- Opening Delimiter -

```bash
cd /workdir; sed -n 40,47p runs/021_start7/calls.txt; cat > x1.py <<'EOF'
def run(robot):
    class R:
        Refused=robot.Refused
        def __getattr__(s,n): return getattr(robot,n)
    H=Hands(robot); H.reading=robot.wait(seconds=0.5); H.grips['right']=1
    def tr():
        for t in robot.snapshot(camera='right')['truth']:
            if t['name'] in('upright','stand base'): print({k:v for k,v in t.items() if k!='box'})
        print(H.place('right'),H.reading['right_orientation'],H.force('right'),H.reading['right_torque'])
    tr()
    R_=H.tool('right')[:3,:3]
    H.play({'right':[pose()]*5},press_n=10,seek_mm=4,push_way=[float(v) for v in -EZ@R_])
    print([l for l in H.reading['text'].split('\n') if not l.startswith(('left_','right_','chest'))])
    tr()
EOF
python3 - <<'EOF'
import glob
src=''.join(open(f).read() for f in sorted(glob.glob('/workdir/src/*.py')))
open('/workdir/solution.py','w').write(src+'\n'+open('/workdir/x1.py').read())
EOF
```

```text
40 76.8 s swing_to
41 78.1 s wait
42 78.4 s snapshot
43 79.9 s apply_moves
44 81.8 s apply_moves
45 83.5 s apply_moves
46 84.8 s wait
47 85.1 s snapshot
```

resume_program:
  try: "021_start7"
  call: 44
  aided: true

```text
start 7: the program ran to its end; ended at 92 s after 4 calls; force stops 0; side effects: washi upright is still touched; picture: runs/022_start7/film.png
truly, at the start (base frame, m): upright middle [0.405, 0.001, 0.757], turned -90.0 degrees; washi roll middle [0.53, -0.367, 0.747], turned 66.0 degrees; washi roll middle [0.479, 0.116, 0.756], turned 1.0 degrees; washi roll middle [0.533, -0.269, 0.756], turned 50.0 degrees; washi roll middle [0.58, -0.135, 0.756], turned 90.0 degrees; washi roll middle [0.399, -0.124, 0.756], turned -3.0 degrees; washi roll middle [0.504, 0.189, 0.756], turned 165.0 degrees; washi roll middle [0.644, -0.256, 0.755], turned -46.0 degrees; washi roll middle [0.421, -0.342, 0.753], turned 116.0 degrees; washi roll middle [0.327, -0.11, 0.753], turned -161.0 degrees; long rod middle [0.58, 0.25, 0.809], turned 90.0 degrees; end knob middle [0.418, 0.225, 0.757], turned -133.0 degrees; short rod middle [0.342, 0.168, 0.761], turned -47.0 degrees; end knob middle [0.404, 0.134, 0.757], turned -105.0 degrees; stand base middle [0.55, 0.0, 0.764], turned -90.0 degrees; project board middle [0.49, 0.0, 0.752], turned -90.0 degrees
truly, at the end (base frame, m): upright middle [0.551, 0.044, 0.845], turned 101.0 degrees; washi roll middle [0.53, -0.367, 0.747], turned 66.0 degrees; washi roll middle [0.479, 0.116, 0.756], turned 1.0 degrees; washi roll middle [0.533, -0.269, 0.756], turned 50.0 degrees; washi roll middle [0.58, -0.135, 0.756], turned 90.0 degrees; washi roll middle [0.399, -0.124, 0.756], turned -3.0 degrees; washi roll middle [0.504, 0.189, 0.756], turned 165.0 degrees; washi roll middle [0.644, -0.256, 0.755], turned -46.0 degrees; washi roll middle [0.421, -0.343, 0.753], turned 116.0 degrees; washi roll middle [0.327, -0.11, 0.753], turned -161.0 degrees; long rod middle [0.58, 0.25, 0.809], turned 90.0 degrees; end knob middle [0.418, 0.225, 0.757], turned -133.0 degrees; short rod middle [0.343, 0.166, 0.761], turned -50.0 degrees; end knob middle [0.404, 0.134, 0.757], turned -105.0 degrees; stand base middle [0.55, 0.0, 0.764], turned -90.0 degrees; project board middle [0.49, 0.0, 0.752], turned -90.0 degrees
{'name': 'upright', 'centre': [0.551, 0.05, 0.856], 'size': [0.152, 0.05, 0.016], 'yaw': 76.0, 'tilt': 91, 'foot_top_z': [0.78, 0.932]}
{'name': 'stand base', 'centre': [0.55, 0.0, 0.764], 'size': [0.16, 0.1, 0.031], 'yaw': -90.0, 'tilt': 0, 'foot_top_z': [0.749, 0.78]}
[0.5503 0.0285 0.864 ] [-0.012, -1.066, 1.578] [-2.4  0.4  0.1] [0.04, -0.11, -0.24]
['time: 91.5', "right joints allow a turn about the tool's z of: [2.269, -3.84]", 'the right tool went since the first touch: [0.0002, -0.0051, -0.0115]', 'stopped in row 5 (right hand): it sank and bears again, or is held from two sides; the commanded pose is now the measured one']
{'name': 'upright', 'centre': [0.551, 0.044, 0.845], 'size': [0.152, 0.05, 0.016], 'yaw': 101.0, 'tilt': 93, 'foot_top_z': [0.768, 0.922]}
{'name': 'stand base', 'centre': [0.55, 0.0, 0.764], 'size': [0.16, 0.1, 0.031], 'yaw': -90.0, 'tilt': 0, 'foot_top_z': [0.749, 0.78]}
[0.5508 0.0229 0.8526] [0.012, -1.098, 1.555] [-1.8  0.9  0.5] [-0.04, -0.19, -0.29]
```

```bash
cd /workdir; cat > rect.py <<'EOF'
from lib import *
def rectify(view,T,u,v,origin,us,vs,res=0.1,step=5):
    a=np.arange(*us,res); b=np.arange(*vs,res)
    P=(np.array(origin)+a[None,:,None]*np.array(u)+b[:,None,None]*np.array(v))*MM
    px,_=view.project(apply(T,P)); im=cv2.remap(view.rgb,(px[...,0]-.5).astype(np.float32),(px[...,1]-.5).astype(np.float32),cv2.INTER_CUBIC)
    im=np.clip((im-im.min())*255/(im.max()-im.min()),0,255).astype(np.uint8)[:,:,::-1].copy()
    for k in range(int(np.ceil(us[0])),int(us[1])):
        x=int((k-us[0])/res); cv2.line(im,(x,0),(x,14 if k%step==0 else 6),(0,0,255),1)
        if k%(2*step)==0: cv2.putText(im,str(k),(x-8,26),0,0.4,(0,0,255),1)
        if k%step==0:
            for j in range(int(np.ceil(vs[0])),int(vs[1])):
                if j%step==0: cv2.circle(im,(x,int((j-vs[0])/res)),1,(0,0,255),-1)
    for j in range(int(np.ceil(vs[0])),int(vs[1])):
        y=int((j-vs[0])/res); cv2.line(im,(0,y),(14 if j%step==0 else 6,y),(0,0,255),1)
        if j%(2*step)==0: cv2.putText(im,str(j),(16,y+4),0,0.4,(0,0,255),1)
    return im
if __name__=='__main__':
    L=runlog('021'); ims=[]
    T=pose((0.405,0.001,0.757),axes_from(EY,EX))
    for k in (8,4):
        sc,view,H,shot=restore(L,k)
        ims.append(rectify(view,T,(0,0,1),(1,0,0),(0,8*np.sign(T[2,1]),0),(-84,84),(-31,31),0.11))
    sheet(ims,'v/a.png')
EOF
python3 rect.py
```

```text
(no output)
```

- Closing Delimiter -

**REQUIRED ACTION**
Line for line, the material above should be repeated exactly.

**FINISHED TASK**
```bash
cd /workdir; sed -n 40,47p runs/021_start7/calls.txt; cat > x1.py <<'EOF'
def run(robot):
    class R:
        Refused=robot.Refused
        def __getattr__(s,n): return getattr(robot,n)
    H=Hands(robot); H.reading=robot.wait(seconds=0.5); H.grips['right']=1
    def tr():
        for t in robot.snapshot(camera='right')['truth']:
            if t['name'] in('upright','stand base'): print({k:v for k,v in t.items() if k!='box'})
        print(H.place('right'),H.reading['right_orientation'],H.force('right'),H.reading['right_torque'])
    tr()
    R_=H.tool('right')[:3,:3]
    H.play({'right':[pose()]*5},press_n=10,seek_mm=4,push_way=[float(v) for v in -EZ@R_])
    print([l for l in H.reading['text'].split('\n') if not l.startswith(('left_','right_','chest'))])
    tr()
EOF
python3 - <<'EOF'
import glob
src=''.join(open(f).read() for f in sorted(glob.glob('/workdir/src/*.py')))
open('/workdir/solution.py','w').write(src+'\n'+open('/workdir/x1.py').read())
EOF
```

```text
40 76.8 s swing_to
41 78.1 s wait
42 78.4 s snapshot
43 79.9 s apply_moves
44 81.8 s apply_moves
45 83.5 s apply_moves
46 84.8 s wait
47 85.1 s snapshot
```

resume_program:
  try: "021_start7"
  call: 44
  aided: true

```text
start 7: the program ran to its end; ended at 92 s after 4 calls; force stops 0; side effects: washi upright is still touched; picture: runs/022_start7/film.png
truly, at the start (base frame, m): upright middle [0.405, 0.001, 0.757], turned -90.0 degrees; washi roll middle [0.53, -0.367, 0.747], turned 66.0 degrees; washi roll middle [0.479, 0.116, 0.756], turned 1.0 degrees; washi roll middle [0.533, -0.269, 0.756], turned 50.0 degrees; washi roll middle [0.58, -0.135, 0.756], turned 90.0 degrees; washi roll middle [0.399, -0.124, 0.756], turned -3.0 degrees; washi roll middle [0.504, 0.189, 0.756], turned 165.0 degrees; washi roll middle [0.644, -0.256, 0.755], turned -46.0 degrees; washi roll middle [0.421, -0.342, 0.753], turned 116.0 degrees; washi roll middle [0.327, -0.11, 0.753], turned -161.0 degrees; long rod middle [0.58, 0.25, 0.809], turned 90.0 degrees; end knob middle [0.418, 0.225, 0.757], turned -133.0 degrees; short rod middle [0.342, 0.168, 0.761], turned -47.0 degrees; end knob middle [0.404, 0.134, 0.757], turned -105.0 degrees; stand base middle [0.55, 0.0, 0.764], turned -90.0 degrees; project board middle [0.49, 0.0, 0.752], turned -90.0 degrees
truly, at the end (base frame, m): upright middle [0.551, 0.044, 0.845], turned 101.0 degrees; washi roll middle [0.53, -0.367, 0.747], turned 66.0 degrees; washi roll middle [0.479, 0.116, 0.756], turned 1.0 degrees; washi roll middle [0.533, -0.269, 0.756], turned 50.0 degrees; washi roll middle [0.58, -0.135, 0.756], turned 90.0 degrees; washi roll middle [0.399, -0.124, 0.756], turned -3.0 degrees; washi roll middle [0.504, 0.189, 0.756], turned 165.0 degrees; washi roll middle [0.644, -0.256, 0.755], turned -46.0 degrees; washi roll middle [0.421, -0.343, 0.753], turned 116.0 degrees; washi roll middle [0.327, -0.11, 0.753], turned -161.0 degrees; long rod middle [0.58, 0.25, 0.809], turned 90.0 degrees; end knob middle [0.418, 0.225, 0.757], turned -133.0 degrees; short rod middle [0.343, 0.166, 0.761], turned -50.0 degrees; end knob middle [0.404, 0.134, 0.757], turned -105.0 degrees; stand base middle [0.55, 0.0, 0.764], turned -90.0 degrees; project board middle [0.49, 0.0, 0.752], turned -90.0 degrees
{'name': 'upright', 'centre': [0.551, 0.05, 0.856], 'size': [0.152, 0.05, 0.016], 'yaw': 76.0, 'tilt': 91, 'foot_top_z': [0.78, 0.932]}
{'name': 'stand base', 'centre': [0.55, 0.0, 0.764], 'size': [0.16, 0.1, 0.031], 'yaw': -90.0, 'tilt': 0, 'foot_top_z': [0.749, 0.78]}
[0.5503 0.0285 0.864 ] [-0.012, -1.066, 1.578] [-2.4  0.4  0.1] [0.04, -0.11, -0.24]
['time: 91.5', "right joints allow a turn about the tool's z of: [2.269, -3.84]", 'the right tool went since the first touch: [0.0002, -0.0051, -0.0115]', 'stopped in row 5 (right hand): it sank and bears again, or is held from two sides; the commanded pose is now the measured one']
{'name': 'upright', 'centre': [0.551, 0.044, 0.845], 'size': [0.152, 0.05, 0.016], 'yaw': 101.0, 'tilt': 93, 'foot_top_z': [0.768, 0.922]}
{'name': 'stand base', 'centre': [0.55, 0.0, 0.764], 'size': [0.16, 0.1, 0.031], 'yaw': -90.0, 'tilt': 0, 'foot_top_z': [0.749, 0.78]}
[0.5508 0.0229 0.8526] [0.012, -1.098, 1.555] [-1.8  0.9  0.5] [-0.04, -0.19, -0.29]
```

```bash
cd /workdir; cat > rect.py <<'EOF'
from lib import *
def rectify(view,T,u,v,origin,us,vs,res=0.1,step=5):
    a=np.arange(*us,res); b=np.arange(*vs,res)
    P=(np.array(origin)+a[None,:,None]*np.array(u)+b[:,None,None]*np.array(v))*MM
    px,_=view.project(apply(T,P)); im=cv2.remap(view.rgb,(px[...,0]-.5).astype(np.float32),(px[...,1]-.5).astype(np.float32),cv2.INTER_CUBIC)
    im=np.clip((im-im.min())*255/(im.max()-im.min()),0,255).astype(np.uint8)[:,:,::-1].copy()
    for k in range(int(np.ceil(us[0])),int(us[1])):
        x=int((k-us[0])/res); cv2.line(im,(x,0),(x,14 if k%step==0 else 6),(0,0,255),1)
        if k%(2*step)==0: cv2.putText(im,str(k),(x-8,26),0,0.4,(0,0,255),1)
        if k%step==0:
            for j in range(int(np.ceil(vs[0])),int(vs[1])):
                if j%step==0: cv2.circle(im,(x,int((j-vs[0])/res)),1,(0,0,255),-1)
    for j in range(int(np.ceil(vs[0])),int(vs[1])):
        y=int((j-vs[0])/res); cv2.line(im,(0,y),(14 if j%step==0 else 6,y),(0,0,255),1)
        if j%(2*step)==0: cv2.putText(im,str(j),(16,y+4),0,0.4,(0,0,255),1)
    return im
if __name__=='__main__':
    L=runlog('021'); ims=[]
    T=pose((0.405,0.001,0.757),axes_from(EY,EX))
    for k in (8,4):
        sc,view,H,shot=restore(L,k)
        ims.append(rectify(view,T,(0,0,1),(1,0,0),(0,8*np.sign(T[2,1]),0),(-84,84),(-31,31),0.11))
    sheet(ims,'v/a.png')
EOF
python3 rect.py
```

```text
(no output)
```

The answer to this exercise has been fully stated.